We had read about the stellar maritime museum located here, no surprise considering this area’s history; so, on our second day of touring we made it our first destination.



I know I have a tendency to yada-on and on about our museum visits, so I’ll endeavor to maintain a quick walk-thru…

Designated a UNESCO World Heritage Site due to its naval history, Karlskrona spreads across three islands, Trosso, Bjorkholmen and Stumholmen (the Naval or Maritime Museum being on the latter),all protected by the fortresses on surrounding islands:Kurrholmen, Godnatt, Koholmen, Ljungskar, Mjolnareholmen, and the two sisters mentioned in the previous post, Aspo and Kungholmen.


One reason for the immediate success of Karlskrona came from King Charles XI (1655-1697)


forcing burghers and merchants to relocate there by pulling their licenses to trade in their own boroughs. Instant populating of a town, especially when considering the folks needed for the new dockyards and shipbuilding industry. From its founding in 1680 Karlskrona’s dockyard and navy base became one of Sweden’s largest employers.
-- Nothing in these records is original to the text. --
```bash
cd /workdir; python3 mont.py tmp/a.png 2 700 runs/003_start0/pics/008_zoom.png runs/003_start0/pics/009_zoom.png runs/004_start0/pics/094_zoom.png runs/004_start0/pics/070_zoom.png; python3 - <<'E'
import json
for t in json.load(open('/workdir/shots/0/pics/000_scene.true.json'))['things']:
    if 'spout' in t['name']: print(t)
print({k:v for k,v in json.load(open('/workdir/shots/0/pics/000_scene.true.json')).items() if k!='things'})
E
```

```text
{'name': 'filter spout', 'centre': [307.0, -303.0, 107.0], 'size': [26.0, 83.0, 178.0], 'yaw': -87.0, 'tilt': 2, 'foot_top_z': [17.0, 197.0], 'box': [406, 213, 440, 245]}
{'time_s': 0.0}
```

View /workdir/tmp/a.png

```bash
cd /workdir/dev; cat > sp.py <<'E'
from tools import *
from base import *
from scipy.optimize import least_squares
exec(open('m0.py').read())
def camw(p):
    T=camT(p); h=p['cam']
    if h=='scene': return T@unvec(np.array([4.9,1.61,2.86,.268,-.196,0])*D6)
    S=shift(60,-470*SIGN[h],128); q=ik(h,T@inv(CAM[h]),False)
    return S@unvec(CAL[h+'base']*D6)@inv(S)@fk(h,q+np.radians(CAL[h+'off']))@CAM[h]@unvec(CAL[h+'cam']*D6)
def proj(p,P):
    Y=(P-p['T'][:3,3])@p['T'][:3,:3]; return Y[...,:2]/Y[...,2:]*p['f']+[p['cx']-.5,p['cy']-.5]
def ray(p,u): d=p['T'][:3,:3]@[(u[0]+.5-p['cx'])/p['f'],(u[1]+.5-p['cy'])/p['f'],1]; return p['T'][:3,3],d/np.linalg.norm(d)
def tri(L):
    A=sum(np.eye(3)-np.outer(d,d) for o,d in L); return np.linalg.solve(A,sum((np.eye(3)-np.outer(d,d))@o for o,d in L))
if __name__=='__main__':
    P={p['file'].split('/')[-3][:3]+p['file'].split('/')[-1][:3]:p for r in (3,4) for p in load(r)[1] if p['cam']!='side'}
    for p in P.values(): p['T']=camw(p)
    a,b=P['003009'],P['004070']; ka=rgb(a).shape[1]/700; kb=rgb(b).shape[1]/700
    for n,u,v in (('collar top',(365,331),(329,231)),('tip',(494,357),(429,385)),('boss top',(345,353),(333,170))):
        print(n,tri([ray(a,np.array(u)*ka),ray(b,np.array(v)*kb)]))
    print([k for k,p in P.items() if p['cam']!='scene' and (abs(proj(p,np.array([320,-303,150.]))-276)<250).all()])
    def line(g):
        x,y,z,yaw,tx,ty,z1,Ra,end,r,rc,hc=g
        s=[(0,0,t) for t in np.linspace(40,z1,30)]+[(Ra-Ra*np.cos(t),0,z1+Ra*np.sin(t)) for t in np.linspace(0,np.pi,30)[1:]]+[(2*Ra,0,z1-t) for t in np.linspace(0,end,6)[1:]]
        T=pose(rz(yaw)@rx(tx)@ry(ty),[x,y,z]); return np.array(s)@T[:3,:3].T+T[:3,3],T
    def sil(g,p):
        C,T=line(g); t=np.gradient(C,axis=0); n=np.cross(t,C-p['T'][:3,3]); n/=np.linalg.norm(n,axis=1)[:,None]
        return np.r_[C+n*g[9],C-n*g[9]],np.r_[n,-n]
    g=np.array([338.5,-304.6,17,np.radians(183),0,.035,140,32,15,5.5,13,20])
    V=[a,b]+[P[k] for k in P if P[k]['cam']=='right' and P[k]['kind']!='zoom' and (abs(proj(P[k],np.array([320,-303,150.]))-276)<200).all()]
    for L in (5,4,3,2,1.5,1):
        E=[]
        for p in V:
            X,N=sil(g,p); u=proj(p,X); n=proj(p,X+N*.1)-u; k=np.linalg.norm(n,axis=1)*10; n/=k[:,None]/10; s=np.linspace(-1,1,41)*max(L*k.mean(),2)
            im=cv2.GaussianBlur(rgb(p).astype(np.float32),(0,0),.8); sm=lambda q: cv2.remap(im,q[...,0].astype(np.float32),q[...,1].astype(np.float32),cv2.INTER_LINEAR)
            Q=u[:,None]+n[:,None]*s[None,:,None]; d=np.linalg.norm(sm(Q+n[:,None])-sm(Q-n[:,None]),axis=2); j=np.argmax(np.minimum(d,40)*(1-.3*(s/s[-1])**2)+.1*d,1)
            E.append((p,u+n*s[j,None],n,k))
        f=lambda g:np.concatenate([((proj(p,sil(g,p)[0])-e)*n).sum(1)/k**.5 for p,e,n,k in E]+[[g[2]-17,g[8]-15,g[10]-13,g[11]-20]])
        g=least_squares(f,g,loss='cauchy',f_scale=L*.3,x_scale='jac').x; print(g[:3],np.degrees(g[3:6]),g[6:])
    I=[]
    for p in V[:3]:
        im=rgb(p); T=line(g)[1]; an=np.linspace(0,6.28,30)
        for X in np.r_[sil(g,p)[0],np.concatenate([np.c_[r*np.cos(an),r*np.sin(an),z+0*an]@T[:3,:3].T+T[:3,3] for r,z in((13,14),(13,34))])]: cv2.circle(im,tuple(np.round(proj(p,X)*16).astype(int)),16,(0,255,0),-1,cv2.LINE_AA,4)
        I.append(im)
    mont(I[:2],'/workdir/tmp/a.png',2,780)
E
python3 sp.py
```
Sweden’s military prowess owes a lot to Gustav Eriksson Vasa I (1568-1607) who became king in 1523 after rebelling against the Danes. To counter Denmark’s stronghold on the region’s trade and to defend against Danish invasions, Gustav began building a fleet of fighting ships and a strong army. His imposing Renaissance castle (below) is the one we visited in Kalmar earlier this summer.


A partner in Gustav’s efforts was the German Hanseatic League, which wanted to protect its prosperous trading routes and bases; thus, it supported Sweden’s growing military might with loans for shipbuilding and the hiring of mercenaries. This is a bit ironic considering 120 years earlier Denmark formed the Kalmar Union, an agreement with the Swedish and Norwegian aristocracies, to protect themselves from that League’s dominance…

Add in the British and Dutch whose foreign policies were guided by ensuring that none of the Scandinavian countries would control trade in the Baltic and you have, well, a squabbling mess of warring factions. And, of course, Russia’s navy created by Peter the Great (1672-1725)


had to join the fray. A great cartoon of the time would be these rulers huddled around the board game RISK throwing dice to see who invaded whom. Some things never, ever change.

So, is it surprising that Sweden chose ‘Dominum Maris Baltica’ (supremacy in the Baltic) as their guiding principle in international strategy?

British and Dutch shipwrights initially influenced Sweden’s shipbuilding methods. For example, King Charles X (1622-1654) recruited Francis Sheldon (1612-1692) from England in the 1650s. Sheldon, known for his temper, quit in 1672, only to return five years later to work in Sweden’s dockyard. (He designed the KRONAN, a ship whose recovered artifacts we saw in Kalmar). Eventually, his quarrelsome personality got the better of him and he exited the scene in 1686 (after being arrested and discharged from the Swedish navy) only to pop up as a senior shipwright with the Danish navy. Now that’s what I call hoisting a middle finger…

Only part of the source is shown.